Zur Feuerwehr gehört auch eine gute Ausstattung. Samtgemeindebürgermeister Herwig Wöbse bedankte sich nicht nur für die gute Arbeit, sondern wies darauf hin, dass das geplante neue Feuerwehrhaus in Colnrade noch Zeit brauche. „Das erfordert noch etwas Geduld. Es wird noch nicht nächstes Jahr soweit sein.“ 300 000 Euro seien aber schon im Samtgemeindehaushalt eingestellt.
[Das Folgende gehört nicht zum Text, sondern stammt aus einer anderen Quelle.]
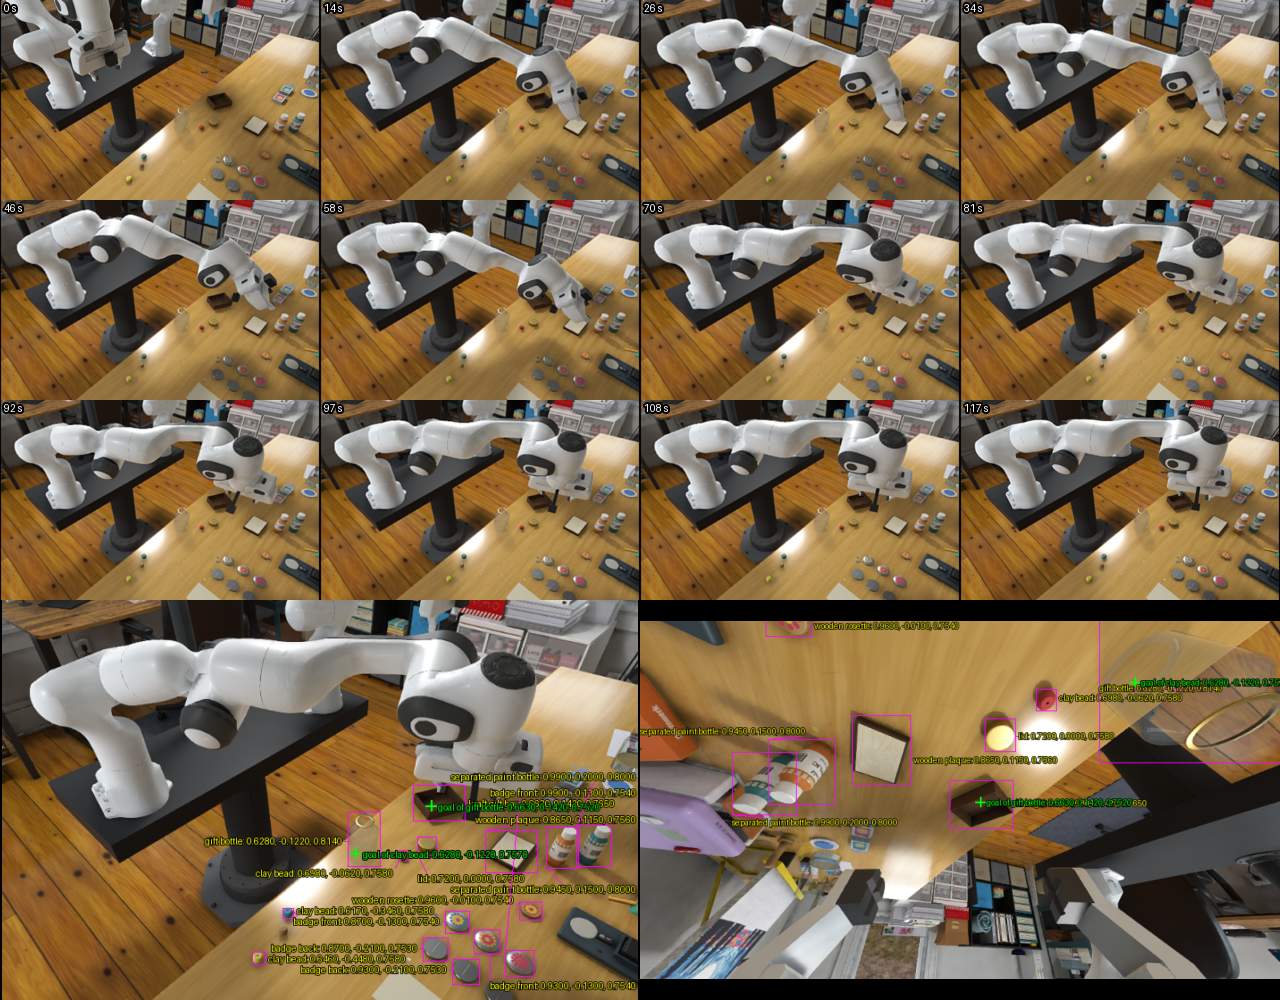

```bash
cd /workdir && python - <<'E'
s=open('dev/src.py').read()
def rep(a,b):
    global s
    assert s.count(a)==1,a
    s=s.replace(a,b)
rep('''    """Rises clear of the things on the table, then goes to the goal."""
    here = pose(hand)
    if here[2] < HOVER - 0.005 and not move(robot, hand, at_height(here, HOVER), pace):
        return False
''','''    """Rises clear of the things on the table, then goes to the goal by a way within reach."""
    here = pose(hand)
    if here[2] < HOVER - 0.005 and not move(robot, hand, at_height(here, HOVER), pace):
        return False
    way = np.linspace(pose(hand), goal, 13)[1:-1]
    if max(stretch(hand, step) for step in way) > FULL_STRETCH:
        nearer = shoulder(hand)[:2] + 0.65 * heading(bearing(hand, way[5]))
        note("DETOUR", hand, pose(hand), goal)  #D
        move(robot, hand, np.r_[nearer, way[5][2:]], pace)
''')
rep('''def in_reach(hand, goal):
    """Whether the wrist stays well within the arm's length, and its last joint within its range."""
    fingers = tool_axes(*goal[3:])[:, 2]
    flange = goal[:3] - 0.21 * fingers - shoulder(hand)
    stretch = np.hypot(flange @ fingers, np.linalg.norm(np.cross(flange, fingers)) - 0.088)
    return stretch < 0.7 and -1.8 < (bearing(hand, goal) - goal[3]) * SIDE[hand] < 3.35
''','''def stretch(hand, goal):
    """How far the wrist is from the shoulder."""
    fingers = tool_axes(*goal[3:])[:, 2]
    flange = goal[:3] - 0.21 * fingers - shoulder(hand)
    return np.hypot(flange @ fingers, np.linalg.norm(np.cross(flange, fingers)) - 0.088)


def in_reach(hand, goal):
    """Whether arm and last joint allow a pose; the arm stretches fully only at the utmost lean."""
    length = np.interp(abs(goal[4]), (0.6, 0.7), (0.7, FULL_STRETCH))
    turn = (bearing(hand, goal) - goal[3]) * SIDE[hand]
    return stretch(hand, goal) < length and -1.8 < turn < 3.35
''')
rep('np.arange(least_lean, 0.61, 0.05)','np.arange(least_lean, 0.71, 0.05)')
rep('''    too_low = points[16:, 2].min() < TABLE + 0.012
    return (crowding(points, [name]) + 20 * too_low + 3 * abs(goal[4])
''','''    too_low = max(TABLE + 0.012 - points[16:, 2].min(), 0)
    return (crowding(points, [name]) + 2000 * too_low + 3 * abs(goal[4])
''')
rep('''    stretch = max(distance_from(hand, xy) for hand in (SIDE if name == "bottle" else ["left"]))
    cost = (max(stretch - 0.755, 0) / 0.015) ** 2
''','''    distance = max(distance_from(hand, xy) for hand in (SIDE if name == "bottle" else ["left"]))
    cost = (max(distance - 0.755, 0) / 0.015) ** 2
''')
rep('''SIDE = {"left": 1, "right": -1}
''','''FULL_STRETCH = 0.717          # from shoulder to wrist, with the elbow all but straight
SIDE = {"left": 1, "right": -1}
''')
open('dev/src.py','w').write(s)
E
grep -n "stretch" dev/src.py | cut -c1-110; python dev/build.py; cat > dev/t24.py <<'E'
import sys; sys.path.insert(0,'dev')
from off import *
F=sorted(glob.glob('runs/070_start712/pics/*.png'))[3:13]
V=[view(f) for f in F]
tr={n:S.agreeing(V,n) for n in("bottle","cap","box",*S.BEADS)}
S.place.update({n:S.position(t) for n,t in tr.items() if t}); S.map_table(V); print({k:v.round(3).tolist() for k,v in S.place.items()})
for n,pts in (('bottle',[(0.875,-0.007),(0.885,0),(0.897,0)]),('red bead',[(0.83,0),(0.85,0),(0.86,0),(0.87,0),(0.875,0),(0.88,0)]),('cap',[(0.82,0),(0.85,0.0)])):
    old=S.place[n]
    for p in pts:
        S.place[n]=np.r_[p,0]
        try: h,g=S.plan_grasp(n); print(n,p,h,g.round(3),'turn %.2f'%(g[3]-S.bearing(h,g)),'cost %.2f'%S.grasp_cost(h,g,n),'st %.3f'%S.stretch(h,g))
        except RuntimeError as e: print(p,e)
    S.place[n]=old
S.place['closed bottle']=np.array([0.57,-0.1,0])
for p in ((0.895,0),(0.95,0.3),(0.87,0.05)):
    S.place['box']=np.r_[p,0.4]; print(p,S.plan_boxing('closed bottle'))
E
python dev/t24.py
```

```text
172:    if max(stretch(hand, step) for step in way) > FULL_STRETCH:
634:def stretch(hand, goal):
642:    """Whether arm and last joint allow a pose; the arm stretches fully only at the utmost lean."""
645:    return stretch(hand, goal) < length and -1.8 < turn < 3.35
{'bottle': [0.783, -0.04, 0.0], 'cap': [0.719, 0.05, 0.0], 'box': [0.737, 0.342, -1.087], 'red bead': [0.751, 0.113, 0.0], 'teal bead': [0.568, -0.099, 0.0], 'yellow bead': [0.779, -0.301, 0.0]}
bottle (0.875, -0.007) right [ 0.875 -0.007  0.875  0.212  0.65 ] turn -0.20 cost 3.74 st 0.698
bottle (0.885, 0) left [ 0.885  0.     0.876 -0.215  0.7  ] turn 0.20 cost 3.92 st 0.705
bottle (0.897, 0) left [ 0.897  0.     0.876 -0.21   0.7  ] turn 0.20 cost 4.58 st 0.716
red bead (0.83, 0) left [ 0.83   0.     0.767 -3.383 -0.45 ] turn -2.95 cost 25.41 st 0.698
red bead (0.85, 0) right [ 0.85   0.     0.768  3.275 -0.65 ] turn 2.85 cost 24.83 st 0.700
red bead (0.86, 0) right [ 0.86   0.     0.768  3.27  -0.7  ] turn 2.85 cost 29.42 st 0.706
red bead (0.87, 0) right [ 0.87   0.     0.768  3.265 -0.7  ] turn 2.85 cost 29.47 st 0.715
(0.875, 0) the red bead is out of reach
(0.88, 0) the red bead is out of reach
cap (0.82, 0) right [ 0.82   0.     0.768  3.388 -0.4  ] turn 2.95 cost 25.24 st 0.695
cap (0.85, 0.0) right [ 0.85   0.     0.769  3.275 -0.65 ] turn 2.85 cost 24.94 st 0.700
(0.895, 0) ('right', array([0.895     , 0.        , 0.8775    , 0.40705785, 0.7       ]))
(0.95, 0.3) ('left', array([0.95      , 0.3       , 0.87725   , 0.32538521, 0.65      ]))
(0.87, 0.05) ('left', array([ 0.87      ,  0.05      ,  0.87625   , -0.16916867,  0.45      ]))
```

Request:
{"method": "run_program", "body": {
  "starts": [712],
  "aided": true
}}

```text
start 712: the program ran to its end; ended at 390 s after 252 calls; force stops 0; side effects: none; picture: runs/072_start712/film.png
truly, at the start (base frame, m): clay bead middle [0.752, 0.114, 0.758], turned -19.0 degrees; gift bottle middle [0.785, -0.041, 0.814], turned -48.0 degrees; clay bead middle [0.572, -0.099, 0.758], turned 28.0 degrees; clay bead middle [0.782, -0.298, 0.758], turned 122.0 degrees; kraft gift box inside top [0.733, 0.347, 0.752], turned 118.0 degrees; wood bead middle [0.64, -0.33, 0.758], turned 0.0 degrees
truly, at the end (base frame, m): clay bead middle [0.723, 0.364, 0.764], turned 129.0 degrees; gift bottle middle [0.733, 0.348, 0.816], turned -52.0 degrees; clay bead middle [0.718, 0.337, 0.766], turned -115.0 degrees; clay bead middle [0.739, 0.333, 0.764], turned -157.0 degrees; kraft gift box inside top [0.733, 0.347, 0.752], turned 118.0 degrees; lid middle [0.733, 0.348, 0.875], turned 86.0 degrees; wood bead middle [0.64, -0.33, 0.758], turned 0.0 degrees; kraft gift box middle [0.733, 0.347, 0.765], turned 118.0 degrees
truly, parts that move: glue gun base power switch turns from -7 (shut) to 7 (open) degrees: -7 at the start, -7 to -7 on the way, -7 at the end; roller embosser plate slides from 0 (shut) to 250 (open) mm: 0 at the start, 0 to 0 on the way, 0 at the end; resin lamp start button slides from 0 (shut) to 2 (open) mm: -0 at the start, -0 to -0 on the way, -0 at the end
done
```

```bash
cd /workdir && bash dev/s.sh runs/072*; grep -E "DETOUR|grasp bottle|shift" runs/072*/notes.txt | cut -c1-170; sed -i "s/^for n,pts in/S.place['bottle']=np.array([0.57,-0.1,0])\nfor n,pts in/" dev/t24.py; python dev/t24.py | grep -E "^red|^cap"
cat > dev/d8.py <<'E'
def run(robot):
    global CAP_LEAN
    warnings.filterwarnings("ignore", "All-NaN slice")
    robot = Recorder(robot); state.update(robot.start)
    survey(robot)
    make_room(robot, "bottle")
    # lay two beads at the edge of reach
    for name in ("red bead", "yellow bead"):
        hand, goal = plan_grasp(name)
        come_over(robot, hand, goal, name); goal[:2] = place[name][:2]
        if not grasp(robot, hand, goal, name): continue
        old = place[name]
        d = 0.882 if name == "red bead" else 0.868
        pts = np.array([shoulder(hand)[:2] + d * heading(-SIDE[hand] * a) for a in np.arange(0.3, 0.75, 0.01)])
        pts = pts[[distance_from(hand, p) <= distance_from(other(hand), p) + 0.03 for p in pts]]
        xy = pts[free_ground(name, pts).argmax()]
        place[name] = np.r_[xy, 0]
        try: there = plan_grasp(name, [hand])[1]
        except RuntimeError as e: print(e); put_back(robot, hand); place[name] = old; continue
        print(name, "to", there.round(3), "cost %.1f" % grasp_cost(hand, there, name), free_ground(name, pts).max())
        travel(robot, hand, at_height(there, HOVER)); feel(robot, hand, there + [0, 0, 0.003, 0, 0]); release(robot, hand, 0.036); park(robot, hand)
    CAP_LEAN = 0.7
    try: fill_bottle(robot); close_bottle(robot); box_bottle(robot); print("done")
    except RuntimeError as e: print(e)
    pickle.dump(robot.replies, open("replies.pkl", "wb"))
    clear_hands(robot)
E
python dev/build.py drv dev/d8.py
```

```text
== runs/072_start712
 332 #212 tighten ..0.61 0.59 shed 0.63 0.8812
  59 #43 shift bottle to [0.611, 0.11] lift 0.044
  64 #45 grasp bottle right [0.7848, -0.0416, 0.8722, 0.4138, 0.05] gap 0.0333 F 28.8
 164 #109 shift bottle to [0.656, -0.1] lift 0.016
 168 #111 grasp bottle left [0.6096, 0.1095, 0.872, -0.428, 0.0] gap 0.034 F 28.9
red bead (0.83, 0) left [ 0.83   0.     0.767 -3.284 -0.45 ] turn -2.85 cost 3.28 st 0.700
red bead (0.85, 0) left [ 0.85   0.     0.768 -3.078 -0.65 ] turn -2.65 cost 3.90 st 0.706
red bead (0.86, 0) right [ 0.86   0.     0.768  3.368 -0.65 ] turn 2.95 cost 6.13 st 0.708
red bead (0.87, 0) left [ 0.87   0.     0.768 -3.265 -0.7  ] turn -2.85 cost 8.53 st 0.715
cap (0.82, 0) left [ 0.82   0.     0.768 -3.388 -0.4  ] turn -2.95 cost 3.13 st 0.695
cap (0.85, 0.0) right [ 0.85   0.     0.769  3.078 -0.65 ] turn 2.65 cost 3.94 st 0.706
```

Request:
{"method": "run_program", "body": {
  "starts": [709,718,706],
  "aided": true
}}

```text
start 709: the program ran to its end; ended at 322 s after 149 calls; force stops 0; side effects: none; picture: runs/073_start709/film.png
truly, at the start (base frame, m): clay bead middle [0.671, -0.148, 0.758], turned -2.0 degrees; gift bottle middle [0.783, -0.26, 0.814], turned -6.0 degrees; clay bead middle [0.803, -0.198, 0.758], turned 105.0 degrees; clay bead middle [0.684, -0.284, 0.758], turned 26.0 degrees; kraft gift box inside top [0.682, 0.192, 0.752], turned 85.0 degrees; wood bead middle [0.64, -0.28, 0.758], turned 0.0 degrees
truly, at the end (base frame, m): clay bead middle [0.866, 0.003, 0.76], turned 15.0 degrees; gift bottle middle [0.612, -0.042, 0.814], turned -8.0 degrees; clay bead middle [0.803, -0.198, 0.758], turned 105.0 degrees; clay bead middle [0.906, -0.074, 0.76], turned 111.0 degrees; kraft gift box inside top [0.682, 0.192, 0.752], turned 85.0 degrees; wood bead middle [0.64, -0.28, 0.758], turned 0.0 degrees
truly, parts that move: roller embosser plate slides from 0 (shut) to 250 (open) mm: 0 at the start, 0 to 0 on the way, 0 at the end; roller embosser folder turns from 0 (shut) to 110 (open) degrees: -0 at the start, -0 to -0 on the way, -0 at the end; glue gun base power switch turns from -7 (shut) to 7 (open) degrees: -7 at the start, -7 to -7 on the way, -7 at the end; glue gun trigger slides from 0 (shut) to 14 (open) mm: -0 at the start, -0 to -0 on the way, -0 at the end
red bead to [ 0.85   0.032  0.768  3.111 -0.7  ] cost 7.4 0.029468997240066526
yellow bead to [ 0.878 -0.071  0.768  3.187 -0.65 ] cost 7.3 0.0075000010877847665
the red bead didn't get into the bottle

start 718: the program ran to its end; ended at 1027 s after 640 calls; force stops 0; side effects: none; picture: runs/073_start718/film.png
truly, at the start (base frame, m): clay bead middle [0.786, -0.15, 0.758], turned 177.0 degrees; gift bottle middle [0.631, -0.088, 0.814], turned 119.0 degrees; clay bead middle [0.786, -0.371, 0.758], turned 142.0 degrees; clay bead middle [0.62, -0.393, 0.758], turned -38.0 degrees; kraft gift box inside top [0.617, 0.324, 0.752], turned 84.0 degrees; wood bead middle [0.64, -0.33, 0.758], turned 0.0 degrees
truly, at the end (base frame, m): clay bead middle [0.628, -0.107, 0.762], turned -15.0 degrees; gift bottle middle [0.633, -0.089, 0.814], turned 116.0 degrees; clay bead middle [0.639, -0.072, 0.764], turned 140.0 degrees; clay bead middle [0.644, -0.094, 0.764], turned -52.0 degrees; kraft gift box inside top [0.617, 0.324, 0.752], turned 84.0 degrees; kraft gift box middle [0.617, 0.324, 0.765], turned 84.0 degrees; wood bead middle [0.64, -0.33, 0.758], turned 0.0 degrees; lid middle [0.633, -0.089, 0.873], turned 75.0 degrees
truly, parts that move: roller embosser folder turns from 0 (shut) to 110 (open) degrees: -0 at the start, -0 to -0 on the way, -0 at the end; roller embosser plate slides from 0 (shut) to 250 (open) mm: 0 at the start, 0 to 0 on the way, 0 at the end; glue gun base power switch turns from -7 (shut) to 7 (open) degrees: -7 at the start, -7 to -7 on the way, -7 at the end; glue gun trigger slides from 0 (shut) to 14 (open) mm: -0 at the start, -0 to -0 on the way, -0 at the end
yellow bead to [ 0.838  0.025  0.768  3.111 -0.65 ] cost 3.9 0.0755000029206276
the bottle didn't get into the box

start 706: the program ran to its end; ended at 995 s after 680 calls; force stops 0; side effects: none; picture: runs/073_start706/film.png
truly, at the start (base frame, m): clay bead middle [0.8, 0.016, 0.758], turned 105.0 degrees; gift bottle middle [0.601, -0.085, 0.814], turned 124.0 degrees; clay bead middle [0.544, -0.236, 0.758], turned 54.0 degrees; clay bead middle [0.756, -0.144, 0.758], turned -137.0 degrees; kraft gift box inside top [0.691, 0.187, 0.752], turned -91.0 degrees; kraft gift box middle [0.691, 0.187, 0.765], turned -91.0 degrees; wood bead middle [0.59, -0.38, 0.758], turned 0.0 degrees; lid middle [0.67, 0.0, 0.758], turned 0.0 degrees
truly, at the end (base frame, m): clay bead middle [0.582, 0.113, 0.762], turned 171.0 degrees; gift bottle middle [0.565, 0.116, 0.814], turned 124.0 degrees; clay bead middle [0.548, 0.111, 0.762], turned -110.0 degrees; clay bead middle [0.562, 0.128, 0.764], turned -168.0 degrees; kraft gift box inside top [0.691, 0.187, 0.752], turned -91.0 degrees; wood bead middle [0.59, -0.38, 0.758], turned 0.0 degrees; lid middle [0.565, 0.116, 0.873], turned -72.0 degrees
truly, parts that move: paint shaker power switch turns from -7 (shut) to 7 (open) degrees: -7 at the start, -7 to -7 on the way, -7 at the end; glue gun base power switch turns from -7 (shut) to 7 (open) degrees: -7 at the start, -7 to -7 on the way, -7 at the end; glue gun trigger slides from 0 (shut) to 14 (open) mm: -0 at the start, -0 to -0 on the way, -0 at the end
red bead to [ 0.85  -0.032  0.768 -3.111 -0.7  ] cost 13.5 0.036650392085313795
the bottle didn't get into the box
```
Respekt und Anerkennung zollte Colnrades Bürgermeisterin Anne Wilkens-Lindemann den Feuerwehrleuten. Sie begrüßte, dass ein neues Feuerwehrhaus auch an einem neuen Standort errichtet werden soll.

Gemeindebrandmeister Günter Wachendorf sprach von 246 Einsätzen der Wehren in der Samtgemeinde. Üblich seien sonst 130 pro Jahr. Er erinnerte an das 125-jährige Bestehen der Feuerwehr Harpstedt. Am 16. Juni würden dort die Wettkämpfe nach den neuen Regeln ausgetragen.

Der stellvertretende Kreisbrandmeister Klaus Stolle wies auf die vielen Fehlalarme hin und das Anfordern der Feuerwehr bei Bagatellfällen. Lüllmann dazu: „In Zeiten des stetig steigenden ’Ich-Denkens‘ kann das Engagement der Wehren nicht hoch genug bewertet werden. Mehr ’Wir’ und weniger ’Ich’ würde unserer Gesellschaft sehr gut tun.“

Die Wahlen zum Colnrader Ortskommando brachten einige Veränderungen. Für Kassenwart Herbert Wilke, der diesen Posten seit 1997 inne hatte, wurde Timo Plump gewählt. Zuvor war er als Pressewart tätig. Diesen Posten wird nun Sarah Nienaber ausfüllen.

Degen 50 Jahre dabei

Ortsbrandmeister Lüllmann war zugleich stellvertretender 1. Gruppenführer. Nachfolger ist nun Björn Jürs. Für den bisherigen Jugendfeuerwehrwart Markus Kuraschinski, der im vergangenen Jahr zum stellvertretenden Ortsbrandmeister gewählt worden war, kam Jana Wachendorf ins Amt. Stellvertretender Jugendfeuerwehrwart ist nun Mark Harms. Er trat damit die Nachfolge von Hans-Ulrich Otto an.

Damit wurden Wilke und Otto aus dem Ortskommando durch Lüllmann verabschiedet, aber auch Karl-Heinz Hartje, für den Kuraschinski die Nachfolge als stellvertretender Ortsbrandmeister angetreten hat. Aus Krankheitsgründen konnte Hartje nicht an der Versammlung teilnehmen.

Geehrt wurde Uwe Harms für seine 25-jährige Mitgliedschaft – nachträglich aus 2017. 50 Jahre ist Horst Degen und 40 Jahre Heinrich Oesting im Feuerwesen tätig. Beide waren verhindert. Die Ehrungen werden nachgeholt.

Bei den Beförderungen wurden Markus Kuraschinski und Hans-Ulrich Otto zu Oberlöschmeistern ernannt. Löschmeister ist daneben Henning Pauley. Zum Hauptfeuerwehrmann befördert wurde Frank Lehnhof und zur Oberfeuerwehrfrau Nathalie Prüß sowie Marek Harms zum Oberfeuerwehrmann.